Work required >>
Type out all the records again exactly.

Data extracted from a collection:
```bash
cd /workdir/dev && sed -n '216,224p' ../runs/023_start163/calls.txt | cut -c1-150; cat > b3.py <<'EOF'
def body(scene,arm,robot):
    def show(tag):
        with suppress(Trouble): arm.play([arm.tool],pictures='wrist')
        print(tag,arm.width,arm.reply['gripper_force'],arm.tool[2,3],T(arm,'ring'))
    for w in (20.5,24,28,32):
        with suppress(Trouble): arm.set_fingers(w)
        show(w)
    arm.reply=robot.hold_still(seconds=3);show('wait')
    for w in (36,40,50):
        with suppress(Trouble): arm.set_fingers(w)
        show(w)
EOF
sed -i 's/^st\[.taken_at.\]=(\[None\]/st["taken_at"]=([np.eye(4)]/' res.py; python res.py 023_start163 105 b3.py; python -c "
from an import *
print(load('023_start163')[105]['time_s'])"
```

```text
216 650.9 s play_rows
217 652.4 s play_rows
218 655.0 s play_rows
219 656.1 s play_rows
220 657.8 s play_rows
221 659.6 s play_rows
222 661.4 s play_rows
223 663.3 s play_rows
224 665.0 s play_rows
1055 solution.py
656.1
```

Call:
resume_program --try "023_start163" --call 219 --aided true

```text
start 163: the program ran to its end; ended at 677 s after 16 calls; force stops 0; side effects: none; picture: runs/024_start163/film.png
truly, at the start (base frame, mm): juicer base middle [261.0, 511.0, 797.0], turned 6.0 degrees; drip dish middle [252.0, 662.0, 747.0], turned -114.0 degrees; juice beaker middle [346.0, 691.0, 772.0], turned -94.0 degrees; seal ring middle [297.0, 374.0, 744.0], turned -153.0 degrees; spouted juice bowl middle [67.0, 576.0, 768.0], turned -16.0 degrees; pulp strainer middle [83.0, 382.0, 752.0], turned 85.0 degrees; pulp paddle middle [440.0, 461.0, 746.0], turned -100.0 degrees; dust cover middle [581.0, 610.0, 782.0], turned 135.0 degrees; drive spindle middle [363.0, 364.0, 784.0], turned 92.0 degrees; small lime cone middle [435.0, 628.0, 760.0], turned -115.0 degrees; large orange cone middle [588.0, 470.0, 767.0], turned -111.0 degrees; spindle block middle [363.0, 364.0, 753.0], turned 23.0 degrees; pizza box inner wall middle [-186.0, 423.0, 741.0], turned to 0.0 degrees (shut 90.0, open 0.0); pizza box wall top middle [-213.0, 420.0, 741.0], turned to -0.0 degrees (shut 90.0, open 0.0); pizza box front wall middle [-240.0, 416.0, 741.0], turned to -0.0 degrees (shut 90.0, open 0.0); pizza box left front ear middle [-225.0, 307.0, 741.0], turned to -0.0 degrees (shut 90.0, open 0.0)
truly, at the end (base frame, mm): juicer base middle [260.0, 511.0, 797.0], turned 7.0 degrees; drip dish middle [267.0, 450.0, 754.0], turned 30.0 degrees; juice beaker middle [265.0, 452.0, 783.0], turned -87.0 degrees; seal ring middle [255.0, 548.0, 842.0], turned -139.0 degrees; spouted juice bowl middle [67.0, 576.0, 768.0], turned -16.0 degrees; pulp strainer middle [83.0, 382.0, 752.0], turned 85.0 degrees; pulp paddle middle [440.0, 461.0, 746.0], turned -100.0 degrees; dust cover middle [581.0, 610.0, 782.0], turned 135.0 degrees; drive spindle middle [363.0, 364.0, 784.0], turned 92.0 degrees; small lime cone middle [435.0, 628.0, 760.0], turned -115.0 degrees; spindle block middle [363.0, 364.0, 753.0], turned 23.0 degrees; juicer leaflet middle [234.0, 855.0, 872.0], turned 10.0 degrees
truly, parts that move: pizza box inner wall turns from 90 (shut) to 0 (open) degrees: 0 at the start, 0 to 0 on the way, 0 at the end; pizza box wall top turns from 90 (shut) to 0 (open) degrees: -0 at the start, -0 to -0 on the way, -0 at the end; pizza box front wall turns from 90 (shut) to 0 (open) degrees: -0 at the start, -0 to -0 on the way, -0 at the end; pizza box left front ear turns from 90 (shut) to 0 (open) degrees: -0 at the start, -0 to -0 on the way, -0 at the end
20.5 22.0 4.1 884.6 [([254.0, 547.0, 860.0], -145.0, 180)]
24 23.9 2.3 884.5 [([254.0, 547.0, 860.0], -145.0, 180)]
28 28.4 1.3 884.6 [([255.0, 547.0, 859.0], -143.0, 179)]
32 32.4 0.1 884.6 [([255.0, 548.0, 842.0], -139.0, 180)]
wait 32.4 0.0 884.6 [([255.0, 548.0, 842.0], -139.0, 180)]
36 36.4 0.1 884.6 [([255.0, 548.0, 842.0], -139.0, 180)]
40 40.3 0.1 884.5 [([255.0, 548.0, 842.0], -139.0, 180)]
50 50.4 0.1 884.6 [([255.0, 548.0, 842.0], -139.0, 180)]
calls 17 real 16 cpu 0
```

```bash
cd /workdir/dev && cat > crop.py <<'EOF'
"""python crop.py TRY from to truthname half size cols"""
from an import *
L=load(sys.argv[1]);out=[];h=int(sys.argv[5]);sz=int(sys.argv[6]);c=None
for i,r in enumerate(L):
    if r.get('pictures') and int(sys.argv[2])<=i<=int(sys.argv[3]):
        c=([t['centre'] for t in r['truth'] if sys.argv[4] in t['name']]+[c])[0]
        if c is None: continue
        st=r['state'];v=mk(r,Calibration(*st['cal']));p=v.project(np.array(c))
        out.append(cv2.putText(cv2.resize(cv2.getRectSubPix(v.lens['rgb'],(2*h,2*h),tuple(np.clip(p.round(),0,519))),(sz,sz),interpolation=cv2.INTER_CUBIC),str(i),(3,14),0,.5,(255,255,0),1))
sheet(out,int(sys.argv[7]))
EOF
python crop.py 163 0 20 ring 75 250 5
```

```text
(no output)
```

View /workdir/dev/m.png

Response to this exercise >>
```bash
cd /workdir/dev && sed -n '216,224p' ../runs/023_start163/calls.txt | cut -c1-150; cat > b3.py <<'EOF'
def body(scene,arm,robot):
    def show(tag):
        with suppress(Trouble): arm.play([arm.tool],pictures='wrist')
        print(tag,arm.width,arm.reply['gripper_force'],arm.tool[2,3],T(arm,'ring'))
    for w in (20.5,24,28,32):
        with suppress(Trouble): arm.set_fingers(w)
        show(w)
    arm.reply=robot.hold_still(seconds=3);show('wait')
    for w in (36,40,50):
        with suppress(Trouble): arm.set_fingers(w)
        show(w)
EOF
sed -i 's/^st\[.taken_at.\]=(\[None\]/st["taken_at"]=([np.eye(4)]/' res.py; python res.py 023_start163 105 b3.py; python -c "
from an import *
print(load('023_start163')[105]['time_s'])"
```

```text
216 650.9 s play_rows
217 652.4 s play_rows
218 655.0 s play_rows
219 656.1 s play_rows
220 657.8 s play_rows
221 659.6 s play_rows
222 661.4 s play_rows
223 663.3 s play_rows
224 665.0 s play_rows
1055 solution.py
656.1
```

Call:
resume_program --try "023_start163" --call 219 --aided true

```text
start 163: the program ran to its end; ended at 677 s after 16 calls; force stops 0; side effects: none; picture: runs/024_start163/film.png
truly, at the start (base frame, mm): juicer base middle [261.0, 511.0, 797.0], turned 6.0 degrees; drip dish middle [252.0, 662.0, 747.0], turned -114.0 degrees; juice beaker middle [346.0, 691.0, 772.0], turned -94.0 degrees; seal ring middle [297.0, 374.0, 744.0], turned -153.0 degrees; spouted juice bowl middle [67.0, 576.0, 768.0], turned -16.0 degrees; pulp strainer middle [83.0, 382.0, 752.0], turned 85.0 degrees; pulp paddle middle [440.0, 461.0, 746.0], turned -100.0 degrees; dust cover middle [581.0, 610.0, 782.0], turned 135.0 degrees; drive spindle middle [363.0, 364.0, 784.0], turned 92.0 degrees; small lime cone middle [435.0, 628.0, 760.0], turned -115.0 degrees; large orange cone middle [588.0, 470.0, 767.0], turned -111.0 degrees; spindle block middle [363.0, 364.0, 753.0], turned 23.0 degrees; pizza box inner wall middle [-186.0, 423.0, 741.0], turned to 0.0 degrees (shut 90.0, open 0.0); pizza box wall top middle [-213.0, 420.0, 741.0], turned to -0.0 degrees (shut 90.0, open 0.0); pizza box front wall middle [-240.0, 416.0, 741.0], turned to -0.0 degrees (shut 90.0, open 0.0); pizza box left front ear middle [-225.0, 307.0, 741.0], turned to -0.0 degrees (shut 90.0, open 0.0)
truly, at the end (base frame, mm): juicer base middle [260.0, 511.0, 797.0], turned 7.0 degrees; drip dish middle [267.0, 450.0, 754.0], turned 30.0 degrees; juice beaker middle [265.0, 452.0, 783.0], turned -87.0 degrees; seal ring middle [255.0, 548.0, 842.0], turned -139.0 degrees; spouted juice bowl middle [67.0, 576.0, 768.0], turned -16.0 degrees; pulp strainer middle [83.0, 382.0, 752.0], turned 85.0 degrees; pulp paddle middle [440.0, 461.0, 746.0], turned -100.0 degrees; dust cover middle [581.0, 610.0, 782.0], turned 135.0 degrees; drive spindle middle [363.0, 364.0, 784.0], turned 92.0 degrees; small lime cone middle [435.0, 628.0, 760.0], turned -115.0 degrees; spindle block middle [363.0, 364.0, 753.0], turned 23.0 degrees; juicer leaflet middle [234.0, 855.0, 872.0], turned 10.0 degrees
truly, parts that move: pizza box inner wall turns from 90 (shut) to 0 (open) degrees: 0 at the start, 0 to 0 on the way, 0 at the end; pizza box wall top turns from 90 (shut) to 0 (open) degrees: -0 at the start, -0 to -0 on the way, -0 at the end; pizza box front wall turns from 90 (shut) to 0 (open) degrees: -0 at the start, -0 to -0 on the way, -0 at the end; pizza box left front ear turns from 90 (shut) to 0 (open) degrees: -0 at the start, -0 to -0 on the way, -0 at the end
20.5 22.0 4.1 884.6 [([254.0, 547.0, 860.0], -145.0, 180)]
24 23.9 2.3 884.5 [([254.0, 547.0, 860.0], -145.0, 180)]
28 28.4 1.3 884.6 [([255.0, 547.0, 859.0], -143.0, 179)]
32 32.4 0.1 884.6 [([255.0, 548.0, 842.0], -139.0, 180)]
wait 32.4 0.0 884.6 [([255.0, 548.0, 842.0], -139.0, 180)]
36 36.4 0.1 884.6 [([255.0, 548.0, 842.0], -139.0, 180)]
40 40.3 0.1 884.5 [([255.0, 548.0, 842.0], -139.0, 180)]
50 50.4 0.1 884.6 [([255.0, 548.0, 842.0], -139.0, 180)]
calls 17 real 16 cpu 0
```

```bash
cd /workdir/dev && cat > crop.py <<'EOF'
"""python crop.py TRY from to truthname half size cols"""
from an import *
L=load(sys.argv[1]);out=[];h=int(sys.argv[5]);sz=int(sys.argv[6]);c=None
for i,r in enumerate(L):
    if r.get('pictures') and int(sys.argv[2])<=i<=int(sys.argv[3]):
        c=([t['centre'] for t in r['truth'] if sys.argv[4] in t['name']]+[c])[0]
        if c is None: continue
        st=r['state'];v=mk(r,Calibration(*st['cal']));p=v.project(np.array(c))
        out.append(cv2.putText(cv2.resize(cv2.getRectSubPix(v.lens['rgb'],(2*h,2*h),tuple(np.clip(p.round(),0,519))),(sz,sz),interpolation=cv2.INTER_CUBIC),str(i),(3,14),0,.5,(255,255,0),1))
sheet(out,int(sys.argv[7]))
EOF
python crop.py 163 0 20 ring 75 250 5
```

```text
(no output)
```

View /workdir/dev/m.png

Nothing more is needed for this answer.